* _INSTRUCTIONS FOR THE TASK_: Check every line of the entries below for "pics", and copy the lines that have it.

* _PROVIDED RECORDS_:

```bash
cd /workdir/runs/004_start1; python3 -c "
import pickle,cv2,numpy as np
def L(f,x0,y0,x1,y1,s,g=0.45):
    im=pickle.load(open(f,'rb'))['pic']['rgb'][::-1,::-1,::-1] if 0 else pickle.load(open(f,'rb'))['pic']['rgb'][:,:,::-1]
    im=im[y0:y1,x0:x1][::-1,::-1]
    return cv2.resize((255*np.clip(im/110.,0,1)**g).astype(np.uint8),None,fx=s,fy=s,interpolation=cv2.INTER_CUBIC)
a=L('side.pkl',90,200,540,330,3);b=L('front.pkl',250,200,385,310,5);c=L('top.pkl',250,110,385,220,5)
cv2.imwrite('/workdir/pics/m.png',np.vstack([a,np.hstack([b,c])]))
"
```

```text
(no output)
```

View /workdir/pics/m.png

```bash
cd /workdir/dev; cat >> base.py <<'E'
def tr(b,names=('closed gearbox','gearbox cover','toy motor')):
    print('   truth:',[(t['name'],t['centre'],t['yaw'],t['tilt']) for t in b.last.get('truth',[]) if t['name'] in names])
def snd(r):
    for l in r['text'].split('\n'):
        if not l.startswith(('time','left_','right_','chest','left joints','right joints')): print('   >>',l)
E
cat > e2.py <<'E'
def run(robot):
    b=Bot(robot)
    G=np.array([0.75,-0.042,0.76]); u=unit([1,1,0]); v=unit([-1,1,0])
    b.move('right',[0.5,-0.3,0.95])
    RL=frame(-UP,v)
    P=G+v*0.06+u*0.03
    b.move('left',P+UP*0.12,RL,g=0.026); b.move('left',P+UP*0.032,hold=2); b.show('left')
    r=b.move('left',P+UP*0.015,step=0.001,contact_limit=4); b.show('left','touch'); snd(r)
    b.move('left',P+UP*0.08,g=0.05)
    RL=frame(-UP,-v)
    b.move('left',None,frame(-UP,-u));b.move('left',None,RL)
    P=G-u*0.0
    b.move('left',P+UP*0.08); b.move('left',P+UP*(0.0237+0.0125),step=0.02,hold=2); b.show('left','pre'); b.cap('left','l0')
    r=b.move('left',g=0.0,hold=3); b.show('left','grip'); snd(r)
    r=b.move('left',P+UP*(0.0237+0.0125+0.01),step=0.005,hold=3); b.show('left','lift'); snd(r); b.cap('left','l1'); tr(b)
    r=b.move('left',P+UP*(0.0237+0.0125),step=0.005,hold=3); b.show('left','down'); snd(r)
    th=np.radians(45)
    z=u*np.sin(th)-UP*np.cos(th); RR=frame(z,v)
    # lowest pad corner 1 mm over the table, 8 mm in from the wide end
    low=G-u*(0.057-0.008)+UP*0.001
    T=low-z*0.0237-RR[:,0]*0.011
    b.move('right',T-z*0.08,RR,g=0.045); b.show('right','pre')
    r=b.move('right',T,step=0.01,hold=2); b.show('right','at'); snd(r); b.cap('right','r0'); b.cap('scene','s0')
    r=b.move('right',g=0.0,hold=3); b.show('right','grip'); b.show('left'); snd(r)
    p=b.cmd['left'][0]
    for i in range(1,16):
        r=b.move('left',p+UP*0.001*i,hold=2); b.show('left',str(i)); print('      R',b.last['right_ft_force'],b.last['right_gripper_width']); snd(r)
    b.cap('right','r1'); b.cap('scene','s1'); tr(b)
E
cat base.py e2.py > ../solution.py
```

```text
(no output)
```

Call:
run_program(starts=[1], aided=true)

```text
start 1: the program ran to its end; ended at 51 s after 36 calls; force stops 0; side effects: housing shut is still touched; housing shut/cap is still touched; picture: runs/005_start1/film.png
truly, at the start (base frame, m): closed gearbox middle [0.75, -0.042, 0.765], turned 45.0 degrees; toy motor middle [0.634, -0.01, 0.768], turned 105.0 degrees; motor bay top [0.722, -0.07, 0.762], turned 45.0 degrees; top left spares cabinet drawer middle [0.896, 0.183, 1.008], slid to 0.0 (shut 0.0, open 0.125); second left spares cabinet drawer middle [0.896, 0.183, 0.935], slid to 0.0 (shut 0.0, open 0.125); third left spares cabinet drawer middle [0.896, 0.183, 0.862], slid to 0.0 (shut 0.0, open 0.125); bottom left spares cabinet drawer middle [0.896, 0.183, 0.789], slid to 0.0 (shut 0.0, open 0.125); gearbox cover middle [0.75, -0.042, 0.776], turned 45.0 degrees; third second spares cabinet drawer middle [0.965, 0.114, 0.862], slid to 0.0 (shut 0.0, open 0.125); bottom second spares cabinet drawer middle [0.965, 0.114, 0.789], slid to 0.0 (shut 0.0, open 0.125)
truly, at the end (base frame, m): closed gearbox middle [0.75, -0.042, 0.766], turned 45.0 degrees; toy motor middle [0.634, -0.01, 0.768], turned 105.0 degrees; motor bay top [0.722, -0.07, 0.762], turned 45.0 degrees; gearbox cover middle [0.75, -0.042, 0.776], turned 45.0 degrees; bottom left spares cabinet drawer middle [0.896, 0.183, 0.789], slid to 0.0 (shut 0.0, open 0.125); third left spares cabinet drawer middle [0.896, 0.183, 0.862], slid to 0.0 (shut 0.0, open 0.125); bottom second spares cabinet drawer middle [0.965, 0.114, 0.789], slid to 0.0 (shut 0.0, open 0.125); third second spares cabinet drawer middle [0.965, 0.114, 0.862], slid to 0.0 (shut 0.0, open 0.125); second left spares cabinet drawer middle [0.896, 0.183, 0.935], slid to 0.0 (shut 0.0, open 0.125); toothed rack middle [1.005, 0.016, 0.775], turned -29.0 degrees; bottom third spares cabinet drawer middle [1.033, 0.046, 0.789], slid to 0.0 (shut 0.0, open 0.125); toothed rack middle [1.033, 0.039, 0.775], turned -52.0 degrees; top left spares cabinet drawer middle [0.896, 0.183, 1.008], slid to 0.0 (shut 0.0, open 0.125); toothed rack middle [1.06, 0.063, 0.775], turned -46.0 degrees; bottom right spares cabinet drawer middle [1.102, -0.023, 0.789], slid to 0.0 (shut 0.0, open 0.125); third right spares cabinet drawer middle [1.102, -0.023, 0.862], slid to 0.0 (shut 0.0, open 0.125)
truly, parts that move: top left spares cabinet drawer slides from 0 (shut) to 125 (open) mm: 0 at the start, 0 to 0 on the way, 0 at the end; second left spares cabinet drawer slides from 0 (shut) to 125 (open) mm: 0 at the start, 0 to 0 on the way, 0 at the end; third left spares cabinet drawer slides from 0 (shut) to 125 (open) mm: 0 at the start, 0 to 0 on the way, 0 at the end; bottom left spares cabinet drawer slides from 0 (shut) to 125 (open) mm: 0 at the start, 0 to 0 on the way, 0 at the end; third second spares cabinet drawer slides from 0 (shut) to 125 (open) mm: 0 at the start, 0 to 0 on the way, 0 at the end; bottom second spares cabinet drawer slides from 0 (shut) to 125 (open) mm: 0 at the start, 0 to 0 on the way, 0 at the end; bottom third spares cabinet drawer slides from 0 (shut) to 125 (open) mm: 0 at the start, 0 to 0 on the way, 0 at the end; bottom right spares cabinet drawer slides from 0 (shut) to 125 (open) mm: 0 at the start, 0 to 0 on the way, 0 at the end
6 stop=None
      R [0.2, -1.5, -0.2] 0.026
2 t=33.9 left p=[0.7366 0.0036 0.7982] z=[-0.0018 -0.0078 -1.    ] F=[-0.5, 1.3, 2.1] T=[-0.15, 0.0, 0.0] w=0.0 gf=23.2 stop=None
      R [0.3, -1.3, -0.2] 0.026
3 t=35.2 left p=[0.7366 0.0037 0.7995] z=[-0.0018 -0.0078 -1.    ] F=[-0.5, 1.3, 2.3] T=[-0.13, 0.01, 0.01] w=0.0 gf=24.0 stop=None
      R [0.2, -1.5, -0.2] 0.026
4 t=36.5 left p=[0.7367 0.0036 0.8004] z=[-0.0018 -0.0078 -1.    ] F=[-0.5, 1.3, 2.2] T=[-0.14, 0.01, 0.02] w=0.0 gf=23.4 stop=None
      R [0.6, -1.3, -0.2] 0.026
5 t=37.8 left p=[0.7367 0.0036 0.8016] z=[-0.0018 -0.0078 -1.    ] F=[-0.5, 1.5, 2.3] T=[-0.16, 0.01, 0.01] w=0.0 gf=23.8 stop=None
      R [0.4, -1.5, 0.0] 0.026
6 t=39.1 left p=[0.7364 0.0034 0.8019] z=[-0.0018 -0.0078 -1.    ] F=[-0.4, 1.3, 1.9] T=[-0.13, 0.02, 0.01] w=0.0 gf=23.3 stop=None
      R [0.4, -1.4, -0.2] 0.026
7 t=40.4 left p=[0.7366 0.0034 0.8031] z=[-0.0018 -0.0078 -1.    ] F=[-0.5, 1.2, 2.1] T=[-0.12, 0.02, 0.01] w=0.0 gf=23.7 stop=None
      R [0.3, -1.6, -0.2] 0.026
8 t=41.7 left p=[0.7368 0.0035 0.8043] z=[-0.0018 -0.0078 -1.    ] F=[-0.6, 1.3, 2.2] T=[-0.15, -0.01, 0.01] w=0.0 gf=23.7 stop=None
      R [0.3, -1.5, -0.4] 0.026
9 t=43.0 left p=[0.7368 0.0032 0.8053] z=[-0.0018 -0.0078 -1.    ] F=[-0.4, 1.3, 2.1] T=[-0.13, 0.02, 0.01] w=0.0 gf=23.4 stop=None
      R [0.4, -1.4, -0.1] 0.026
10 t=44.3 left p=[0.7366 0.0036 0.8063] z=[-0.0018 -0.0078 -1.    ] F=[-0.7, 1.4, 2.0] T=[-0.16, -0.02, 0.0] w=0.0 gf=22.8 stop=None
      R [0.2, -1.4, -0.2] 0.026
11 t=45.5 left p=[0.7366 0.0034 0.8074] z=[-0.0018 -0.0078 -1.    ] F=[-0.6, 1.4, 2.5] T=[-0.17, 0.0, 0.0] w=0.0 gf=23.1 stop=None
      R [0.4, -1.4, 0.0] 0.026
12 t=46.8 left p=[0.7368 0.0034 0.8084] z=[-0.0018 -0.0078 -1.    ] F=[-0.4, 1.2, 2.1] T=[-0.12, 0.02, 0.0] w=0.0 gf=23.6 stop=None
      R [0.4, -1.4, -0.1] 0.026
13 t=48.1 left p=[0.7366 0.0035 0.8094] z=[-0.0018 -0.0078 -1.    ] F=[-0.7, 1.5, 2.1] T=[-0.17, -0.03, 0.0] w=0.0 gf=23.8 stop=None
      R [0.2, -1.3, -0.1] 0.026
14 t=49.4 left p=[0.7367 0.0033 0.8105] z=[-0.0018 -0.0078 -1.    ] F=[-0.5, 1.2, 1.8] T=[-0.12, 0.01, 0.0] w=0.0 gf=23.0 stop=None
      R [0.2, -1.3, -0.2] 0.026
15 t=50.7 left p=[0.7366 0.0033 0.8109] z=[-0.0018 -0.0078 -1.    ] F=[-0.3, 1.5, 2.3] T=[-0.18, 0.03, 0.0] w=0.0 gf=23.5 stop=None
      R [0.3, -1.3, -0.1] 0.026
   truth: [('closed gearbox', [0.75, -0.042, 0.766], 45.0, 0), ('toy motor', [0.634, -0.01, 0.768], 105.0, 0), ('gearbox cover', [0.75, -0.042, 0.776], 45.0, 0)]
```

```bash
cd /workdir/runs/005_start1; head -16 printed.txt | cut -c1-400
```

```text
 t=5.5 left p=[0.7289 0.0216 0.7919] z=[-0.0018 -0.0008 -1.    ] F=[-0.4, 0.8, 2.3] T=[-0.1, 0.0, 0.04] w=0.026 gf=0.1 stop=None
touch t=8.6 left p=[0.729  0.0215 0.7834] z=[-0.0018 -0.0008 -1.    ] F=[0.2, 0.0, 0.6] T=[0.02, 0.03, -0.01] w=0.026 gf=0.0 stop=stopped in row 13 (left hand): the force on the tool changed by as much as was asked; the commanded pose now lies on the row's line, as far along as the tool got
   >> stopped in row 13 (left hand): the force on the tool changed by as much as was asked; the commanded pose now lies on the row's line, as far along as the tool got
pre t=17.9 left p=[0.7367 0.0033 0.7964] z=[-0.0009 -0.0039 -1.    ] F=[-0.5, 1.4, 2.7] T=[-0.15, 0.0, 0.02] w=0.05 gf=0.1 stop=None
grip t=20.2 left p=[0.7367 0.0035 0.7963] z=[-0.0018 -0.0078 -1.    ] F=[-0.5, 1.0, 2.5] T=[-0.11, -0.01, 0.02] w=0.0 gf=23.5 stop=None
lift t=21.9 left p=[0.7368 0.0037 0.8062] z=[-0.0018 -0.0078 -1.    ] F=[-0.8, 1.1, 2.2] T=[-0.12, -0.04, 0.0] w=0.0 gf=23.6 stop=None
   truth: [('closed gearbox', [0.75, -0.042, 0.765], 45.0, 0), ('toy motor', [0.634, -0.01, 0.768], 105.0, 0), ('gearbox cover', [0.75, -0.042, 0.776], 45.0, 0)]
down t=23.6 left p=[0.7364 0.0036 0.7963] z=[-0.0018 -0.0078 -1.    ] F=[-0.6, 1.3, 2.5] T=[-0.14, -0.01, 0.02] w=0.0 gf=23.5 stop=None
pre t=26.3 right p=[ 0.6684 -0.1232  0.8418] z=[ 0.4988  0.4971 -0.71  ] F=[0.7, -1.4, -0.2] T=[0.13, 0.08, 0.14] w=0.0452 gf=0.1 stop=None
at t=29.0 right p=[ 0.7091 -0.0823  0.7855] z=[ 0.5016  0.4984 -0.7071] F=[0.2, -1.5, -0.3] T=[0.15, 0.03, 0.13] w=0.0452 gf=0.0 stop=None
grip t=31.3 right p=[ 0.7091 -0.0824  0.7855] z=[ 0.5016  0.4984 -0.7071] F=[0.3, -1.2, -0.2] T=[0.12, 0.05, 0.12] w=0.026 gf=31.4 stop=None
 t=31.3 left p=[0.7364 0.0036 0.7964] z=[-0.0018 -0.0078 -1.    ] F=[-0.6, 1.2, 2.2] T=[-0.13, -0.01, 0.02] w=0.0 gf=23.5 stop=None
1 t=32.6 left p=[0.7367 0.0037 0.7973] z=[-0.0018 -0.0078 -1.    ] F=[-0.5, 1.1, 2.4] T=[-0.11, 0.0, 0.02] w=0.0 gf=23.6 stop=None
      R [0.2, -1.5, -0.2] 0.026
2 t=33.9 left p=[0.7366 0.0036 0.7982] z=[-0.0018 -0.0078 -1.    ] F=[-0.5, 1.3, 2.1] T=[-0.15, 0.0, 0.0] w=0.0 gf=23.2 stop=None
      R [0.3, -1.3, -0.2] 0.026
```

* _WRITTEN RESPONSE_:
cv2.imwrite('/workdir/pics/m.png',np.vstack([a,np.hstack([b,c])]))
View /workdir/pics/m.png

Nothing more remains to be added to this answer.